ИНТЕРПРЕТАЦИЯ (лат.
interpretatio — толкование, разъяснение) — когнитивная процедура установления
содержания понятий или значения элементов формализма посредством их аппликации
на ту или иную предметную область, а также результат указанной процедуры.
Проблема И. является одной из фундаментальных проблем гносеологии, логики,
методологии науки, философии языка, семиотики, теории коммуникаций и др. В
естествознании И. формализма научной теории фактически означает попытку соотнесения
теории с онтологической реальностью, выступая таким образом существенным компонентом
ее предметной верификации.

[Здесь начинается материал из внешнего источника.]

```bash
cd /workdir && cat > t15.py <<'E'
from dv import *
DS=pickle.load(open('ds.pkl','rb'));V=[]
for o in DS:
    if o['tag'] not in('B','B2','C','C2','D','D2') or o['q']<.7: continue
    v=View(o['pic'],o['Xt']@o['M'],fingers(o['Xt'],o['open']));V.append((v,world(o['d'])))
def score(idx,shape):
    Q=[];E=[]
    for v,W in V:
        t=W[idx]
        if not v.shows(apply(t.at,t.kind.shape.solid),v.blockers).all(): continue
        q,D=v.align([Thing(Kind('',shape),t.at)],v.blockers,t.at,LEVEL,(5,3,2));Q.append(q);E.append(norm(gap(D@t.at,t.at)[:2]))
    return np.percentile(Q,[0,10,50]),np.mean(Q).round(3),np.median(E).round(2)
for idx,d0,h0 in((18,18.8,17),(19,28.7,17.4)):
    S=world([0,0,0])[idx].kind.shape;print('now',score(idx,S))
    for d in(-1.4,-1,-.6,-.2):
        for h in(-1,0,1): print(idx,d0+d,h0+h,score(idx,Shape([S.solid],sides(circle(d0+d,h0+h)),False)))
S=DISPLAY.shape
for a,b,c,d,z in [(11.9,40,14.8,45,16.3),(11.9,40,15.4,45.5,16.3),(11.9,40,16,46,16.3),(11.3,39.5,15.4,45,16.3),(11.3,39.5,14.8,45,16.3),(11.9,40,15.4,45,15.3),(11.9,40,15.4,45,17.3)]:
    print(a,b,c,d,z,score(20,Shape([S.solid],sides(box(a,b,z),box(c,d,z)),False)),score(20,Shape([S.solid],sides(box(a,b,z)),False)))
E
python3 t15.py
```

При этом соотношение теории и соответствующего
фрагмента реальности не всегда могут быть описаны в языке изоморфизма: возможно
наличие у одной теории нескольких И., теории могут выступать в качестве И.
друг для друга и т.п. Если в содержательных научных теориях И., как правило,
является изначально подразумеваемой, и теория использует лишь изначально осмысленные
выражения, то для логико-математических формализованных теорий И. является
не имманентной, а способы референции предметных областей в формализме — не
только не очевидными, но и не обязательными: И. может осуществляться через
«перевод» одной аксиоматической системы на язык другой — вне поиска предметной
реальности для аппликации обоих языков (классический пример: И.А.Пуанкаре
и Ф.Кленом геометрии Лобачевского-Бойаи в формализме эвклидовой геометрии).
И. в логической сфере выступает как основание конституирования логических
исчислений в качестве формализованных языков (в отличие от комбинационного
формализма). В социально-гуманитарной сфере И. выступает как установление
значения понятийных вербальных структур и понимается амбивалентно: и как аппликация
их на предметные области (например, идентификация формулировок законоположений
с индивидуально-конкретной ситуацией в практике юриспруденции), и — вне такой
аппликации — как наделение выражений тем или иным смыслом. Этапы развития
И. как методологического приема в гуманитарной сфере могут быть выделены следующим
образом: 1) И. как объективно практикуемая когнитивная процедура, имевшая
место уже в античной культуре в рамках истолкования неоплатониками аллегоризма
литературных памятников классического наследия; 2) И. как сознательно культивируемый
прием, ставший базовым для христианской культуры средневековья, инспирируя
ее выраженную интенцию на усмотрение знамений в явлениях и символизма в «книге
природы» (парадигмальная установка отношения к миру как к тексту), и фактически
конституирующий такое ее направление, как экзегетика; 3) И. как конституированный
метод и эксплицитно поставленная проблема, ставшая ключевой для философской
герменевтики, вырастающей из экзегетической традиции именно по линии развития
осмысления процедур понимания и И. Концепция Шлейермахера, сформулированная
в рамках экзегетики, является в то же время первым прецедентом в эволюции
и философской герменевики, и концептуального осмысления проблемы И. В качестве
предмета И. у Шлейермахера выступает индивидуальный план выражения (в отличие
от плана содержания, который в силу своей объективности не требует специальной
процедуры аппликации на предметную сферу). Интерпретационная процедура предполагает,
по Шлейермахеру, осуществление как объективной («лингвистической» или «грамматической»)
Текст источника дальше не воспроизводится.